JAX transformations work on "PyTrees" — nested containers of arrays.

params = {'weights': jnp.ones((5,)), 'bias': 0.0}

def predict(p, x):
    return jnp.dot(x, p['weights']) + p['bias']

# grad and jit handle the dictionary automatically
grads = grad(predict)(params, x)

Practical Workflows

1. Differentiable Physics: Solving a Simple ODE

def system_dynamics(state, t):
    # Simple harmonic oscillator
    x, v = state
    dxdt = v
    dvdt = -0.5 * x
    return jnp.array([dxdt, dvdt])

def loss_fn(initial_state, target_x):
    # Simulate for 10 steps using simple Euler
    state = initial_state
    dt = 0.1
    for i in range(10):
        state += system_dynamics(state, i*dt) * dt
    return (state[0] - target_x)**2

# We can take the gradient of the simulation with respect to initial state!
optimize_initial_state = grad(loss_fn)

2. Parameter Sweep with vmap

def simulation(param):
    # Some complex computation
    return jnp.sum(jnp.linspace(0, param, 100))

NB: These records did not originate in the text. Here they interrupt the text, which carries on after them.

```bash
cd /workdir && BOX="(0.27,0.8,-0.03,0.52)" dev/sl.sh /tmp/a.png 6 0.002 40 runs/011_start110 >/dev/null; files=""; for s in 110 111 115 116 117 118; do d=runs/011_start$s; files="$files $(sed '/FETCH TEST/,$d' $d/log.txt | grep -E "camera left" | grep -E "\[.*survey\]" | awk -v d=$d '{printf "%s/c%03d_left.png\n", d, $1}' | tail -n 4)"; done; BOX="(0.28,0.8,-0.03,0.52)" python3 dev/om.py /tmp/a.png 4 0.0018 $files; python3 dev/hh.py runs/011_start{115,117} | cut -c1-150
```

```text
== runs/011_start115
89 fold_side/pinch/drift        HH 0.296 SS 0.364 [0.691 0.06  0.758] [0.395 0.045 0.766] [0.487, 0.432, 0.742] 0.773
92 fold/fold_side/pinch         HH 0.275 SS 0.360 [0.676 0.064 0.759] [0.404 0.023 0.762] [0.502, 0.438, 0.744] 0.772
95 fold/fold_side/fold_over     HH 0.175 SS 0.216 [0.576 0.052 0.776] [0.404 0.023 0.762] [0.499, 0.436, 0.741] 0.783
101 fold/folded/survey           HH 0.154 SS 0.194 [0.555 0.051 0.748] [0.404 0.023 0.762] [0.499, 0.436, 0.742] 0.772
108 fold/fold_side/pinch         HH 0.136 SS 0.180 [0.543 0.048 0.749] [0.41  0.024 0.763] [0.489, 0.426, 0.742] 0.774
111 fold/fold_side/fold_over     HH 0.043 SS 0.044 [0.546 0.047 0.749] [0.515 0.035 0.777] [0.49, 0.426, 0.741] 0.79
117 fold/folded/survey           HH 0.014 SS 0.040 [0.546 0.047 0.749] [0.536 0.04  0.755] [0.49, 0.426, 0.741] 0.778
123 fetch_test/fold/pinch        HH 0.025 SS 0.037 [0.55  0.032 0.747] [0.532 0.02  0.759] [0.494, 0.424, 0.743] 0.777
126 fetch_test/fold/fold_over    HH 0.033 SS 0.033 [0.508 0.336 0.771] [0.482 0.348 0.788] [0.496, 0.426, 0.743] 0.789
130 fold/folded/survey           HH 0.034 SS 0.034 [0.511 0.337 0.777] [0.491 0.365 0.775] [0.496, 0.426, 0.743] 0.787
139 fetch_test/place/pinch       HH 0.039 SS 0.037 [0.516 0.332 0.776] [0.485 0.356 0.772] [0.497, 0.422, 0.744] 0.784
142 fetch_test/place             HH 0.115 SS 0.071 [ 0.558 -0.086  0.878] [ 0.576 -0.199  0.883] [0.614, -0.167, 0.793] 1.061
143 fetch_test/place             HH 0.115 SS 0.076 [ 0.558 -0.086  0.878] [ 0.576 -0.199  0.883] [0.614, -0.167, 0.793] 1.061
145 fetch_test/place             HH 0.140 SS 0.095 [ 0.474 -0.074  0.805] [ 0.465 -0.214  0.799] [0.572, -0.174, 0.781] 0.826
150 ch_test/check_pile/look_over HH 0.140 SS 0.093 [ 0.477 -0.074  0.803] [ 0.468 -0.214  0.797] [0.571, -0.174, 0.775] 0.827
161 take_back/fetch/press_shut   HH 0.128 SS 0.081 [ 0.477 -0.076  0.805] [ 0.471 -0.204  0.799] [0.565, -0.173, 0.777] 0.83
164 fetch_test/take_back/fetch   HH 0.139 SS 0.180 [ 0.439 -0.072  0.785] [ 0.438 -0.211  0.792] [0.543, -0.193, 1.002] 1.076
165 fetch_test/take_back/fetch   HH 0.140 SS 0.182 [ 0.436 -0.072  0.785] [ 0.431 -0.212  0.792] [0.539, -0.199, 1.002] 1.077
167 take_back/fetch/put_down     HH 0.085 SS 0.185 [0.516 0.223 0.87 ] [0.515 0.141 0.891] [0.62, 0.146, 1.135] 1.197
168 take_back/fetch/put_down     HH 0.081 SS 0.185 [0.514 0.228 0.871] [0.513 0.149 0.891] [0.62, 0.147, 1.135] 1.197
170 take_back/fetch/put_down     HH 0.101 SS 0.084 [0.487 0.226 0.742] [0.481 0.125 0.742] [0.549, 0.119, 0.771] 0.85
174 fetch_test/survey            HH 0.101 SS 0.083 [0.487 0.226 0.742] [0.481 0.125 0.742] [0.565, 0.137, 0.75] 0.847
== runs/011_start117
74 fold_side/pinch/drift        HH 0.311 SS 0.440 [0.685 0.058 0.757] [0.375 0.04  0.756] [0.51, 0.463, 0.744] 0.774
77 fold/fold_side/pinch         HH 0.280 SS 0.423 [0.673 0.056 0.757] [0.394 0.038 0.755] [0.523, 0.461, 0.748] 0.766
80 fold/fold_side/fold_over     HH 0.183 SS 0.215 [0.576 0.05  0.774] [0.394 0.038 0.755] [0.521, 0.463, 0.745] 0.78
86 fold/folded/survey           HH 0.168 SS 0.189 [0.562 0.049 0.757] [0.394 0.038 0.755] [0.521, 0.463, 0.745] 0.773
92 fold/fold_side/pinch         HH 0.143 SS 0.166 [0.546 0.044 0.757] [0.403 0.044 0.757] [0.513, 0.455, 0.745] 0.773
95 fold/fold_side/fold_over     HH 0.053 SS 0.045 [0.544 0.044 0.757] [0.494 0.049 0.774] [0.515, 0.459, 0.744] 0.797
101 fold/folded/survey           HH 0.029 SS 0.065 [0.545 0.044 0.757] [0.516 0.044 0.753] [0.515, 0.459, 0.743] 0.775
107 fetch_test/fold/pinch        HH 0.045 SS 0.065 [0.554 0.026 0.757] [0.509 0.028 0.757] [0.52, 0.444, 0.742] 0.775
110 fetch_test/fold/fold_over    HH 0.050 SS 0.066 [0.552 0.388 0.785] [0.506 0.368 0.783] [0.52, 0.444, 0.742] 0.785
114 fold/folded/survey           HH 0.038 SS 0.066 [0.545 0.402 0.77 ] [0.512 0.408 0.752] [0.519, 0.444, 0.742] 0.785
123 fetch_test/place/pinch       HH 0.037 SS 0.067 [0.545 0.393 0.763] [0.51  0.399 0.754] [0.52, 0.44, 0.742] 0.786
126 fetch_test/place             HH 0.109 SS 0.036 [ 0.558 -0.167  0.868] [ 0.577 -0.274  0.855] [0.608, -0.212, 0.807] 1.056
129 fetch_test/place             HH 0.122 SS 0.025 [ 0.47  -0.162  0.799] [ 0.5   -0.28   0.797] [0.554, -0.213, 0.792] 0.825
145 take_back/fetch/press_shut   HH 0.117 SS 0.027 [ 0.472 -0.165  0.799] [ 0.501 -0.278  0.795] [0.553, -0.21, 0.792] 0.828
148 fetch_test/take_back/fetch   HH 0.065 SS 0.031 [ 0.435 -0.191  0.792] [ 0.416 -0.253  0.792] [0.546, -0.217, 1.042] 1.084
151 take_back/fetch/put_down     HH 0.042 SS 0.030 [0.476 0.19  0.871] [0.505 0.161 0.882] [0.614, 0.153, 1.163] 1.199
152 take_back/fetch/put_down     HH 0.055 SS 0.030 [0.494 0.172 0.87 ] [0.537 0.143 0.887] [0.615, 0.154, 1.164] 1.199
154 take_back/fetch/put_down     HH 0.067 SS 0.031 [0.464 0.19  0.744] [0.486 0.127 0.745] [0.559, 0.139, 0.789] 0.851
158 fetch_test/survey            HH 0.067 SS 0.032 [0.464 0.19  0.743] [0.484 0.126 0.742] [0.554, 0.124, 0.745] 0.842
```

# Parallelize simulation over a range of parameters
params = jnp.linspace(1, 10, 100)
results = vmap(simulation)(params)

3. Distributed Training with pmap

# pmap replicates the function across multiple GPUs
# (assuming 8 GPUs are available)
# x = jnp.zeros((8, 1024))
# results = pmap(jnp.sin)(x)

Performance Optimization

Static Arguments in JIT

If your function uses a loop based on an input value, that value must be static.

from functools import partial

@partial(jit, static_argnums=(1,))
def power_loop(x, n):
    for i in range(n):
        x = x * x
    return x

Avoid Python Control Flow

Prefer JAX control flow (cond, while_loop, fori_loop) for better XLA optimization.

from jax.lax import cond

def safe_divide(x, y):
    return cond(y == 0, lambda _: 0.0, lambda _: x / y, operand=None)

Common Pitfalls and Solutions

The "Tracer" Error

Inside JIT, JAX doesn't see actual numbers, it sees "Tracers".

# ❌ Problem:
# @jit
# def func(x):
#     if x > 0: return x # Error! JAX doesn't know x's value during compile

# ✅ Solution:
# Use jax.lax.cond or mark x as static_argnum

NaN Gradients

If your function has singularities (like sqrt(0)), gradients will be NaN.

# ✅ Solution: Add a small epsilon
def safe_sqrt(x):
    return jnp.sqrt(x + 1e-8)

Memory Leaks on GPU

JAX pre-allocates 90% of GPU memory by default.

# ✅ Solution: Set environment variable
import os
os.environ['XLA_PYTHON_CLIENT_PREALLOCATE'] = 'false'

Best Practices

1. Always use pure functions - No side effects, deterministic outputs
2. Manage PRNG keys explicitly - Split keys for every random operation
3. Use JIT for hot loops - Compile functions that are called repeatedly
4. Leverage vmap for batching - Write single-sample code, let JAX handle batches
5. Mark static arguments - Use static_argnums for non-array parameters in JIT
6. Use functional updates - Always use .at methods for array modifications
7. Profile before optimizing - Use jax.profiler to find bottlenecks
8. Handle device placement - Use jax.device_put() to control where arrays live
9. Test on CPU first - Debug on CPU, then scale to GPU/TPU
10. Understand compilation costs - First JIT call is slow, subsequent calls are fast

JAX is the ultimate playground for differentiable science. By treating math as a series of functional transformations, it unlocks speeds and complexities that were previously impossible in Python.